Virginia Security Firm Accused of Defrauding Iraqi Government

Oct. 11, 2004
Contracted to provide security for the Baghdad airport, the company allegedly defrauded the Iraqi government and U.S. taxpayers out of tens of million of dollars

A politically connected start-up firm, awarded a no-bid contract to provide security for Baghdad's airport, defrauded U.S. taxpayers of tens of millions of dollars, two top former workers charge in a lawsuit unsealed last week.

The Bush administration decided not to join the whistleblowers' civil suit alleging fraud against the company, run by a former Republican congressional candidate.
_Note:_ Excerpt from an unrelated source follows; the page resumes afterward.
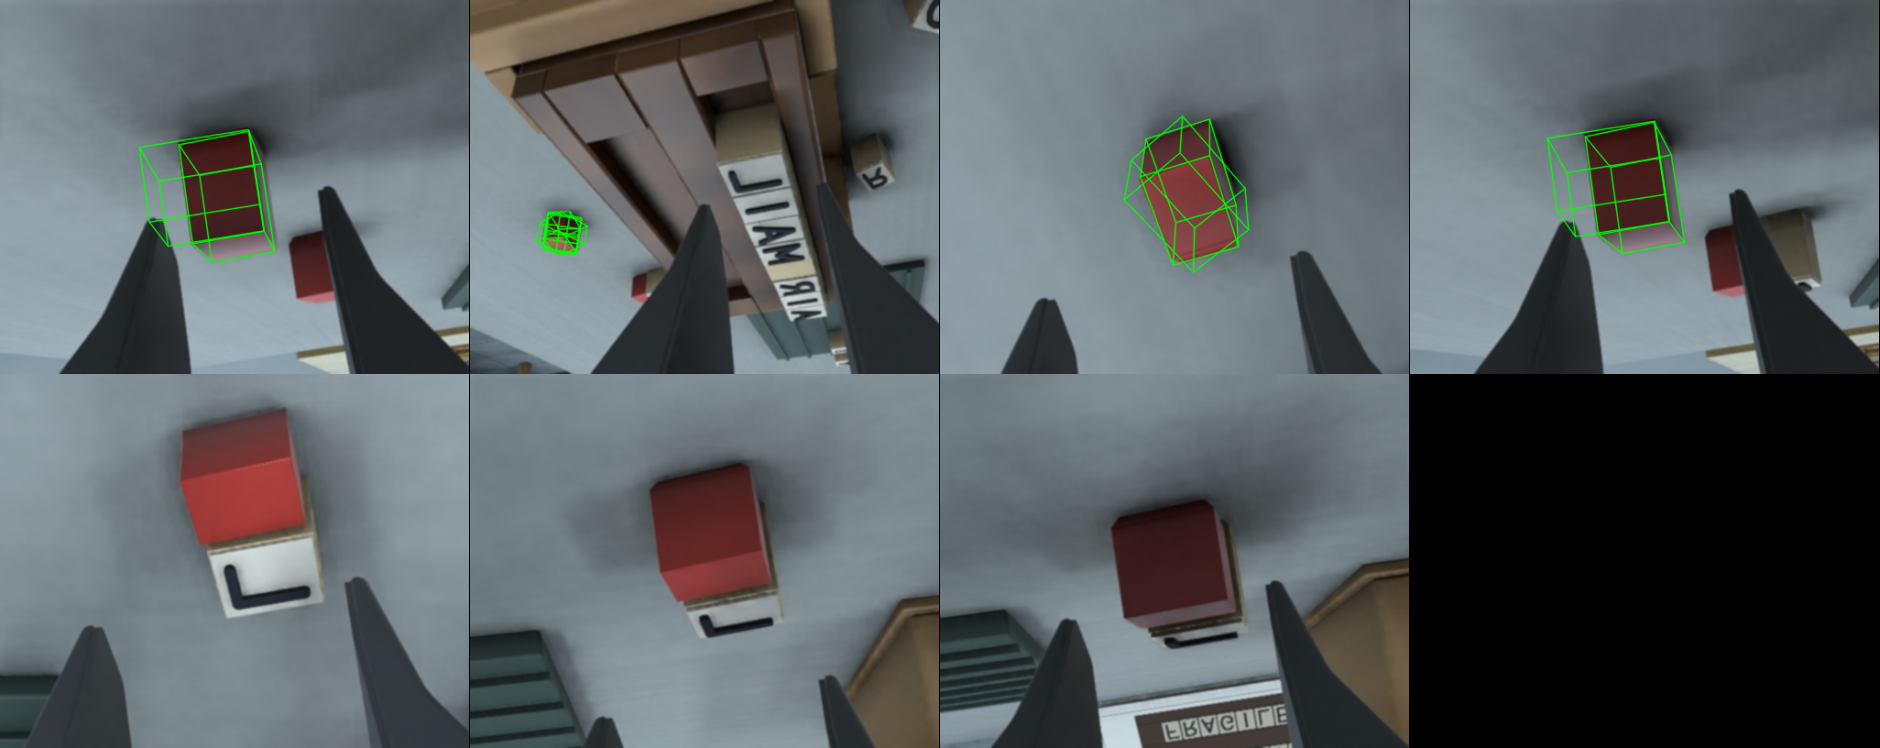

The whistleblowers' attorney said a Justice Department lawyer told him the reason was that the alleged victim was the U.S.-financed and led Coalition Provisional Authority, not the U.S. government.

Justice Department spokesman Mark Corallo said the department didn't comment on why it declined to join such suits.

It's unusual for the Justice Department to decline to join a suit that has a load of documents and when criminal prosecution is likely, said Patrick Burns, a spokesman for Taxpayers Against Fraud, a group that monitors citizen suits.

On Sept. 30, the Defense Department put the firm, Custer Battles LLC of Fairfax, Va., on a list that bans it from getting federal contracts, citing ''adequate evidence of the commission of fraud, antitrust violations, embezzlement, theft, forgery, bribery, false statements or any other offenses indicating a lack of business integrity.''

The two whistleblowers said they'd been in contact with Justice and Defense Department investigators about an ongoing criminal investigation.

The whistleblowers - Robert J. Isakson, a former FBI agent who investigated white-collar crime and was managing director for a Custer Battles partner, and W.D. ''Pete'' Baldwin, Custer Battles' former in-country manager - charged that Custer Battles set up four shell companies in the Cayman Islands, Beirut, Lebanon and Cyprus to help inflate bills that were passed on to taxpayers.

Even though it was a new company, Custer Battles got a no-bid $16.8 million contract on July 1, 2003, to secure Baghdad's airport, according to the CPA's inspector general. The contract was cost-plus, meaning the firm passes along all its costs, plus a percentage profit.

Isakson and Baldwin said - and provided lease documents as proof - that Custer Battles set up shell companies to inflate the costs of cabins, trucks and other items to get more money from the government.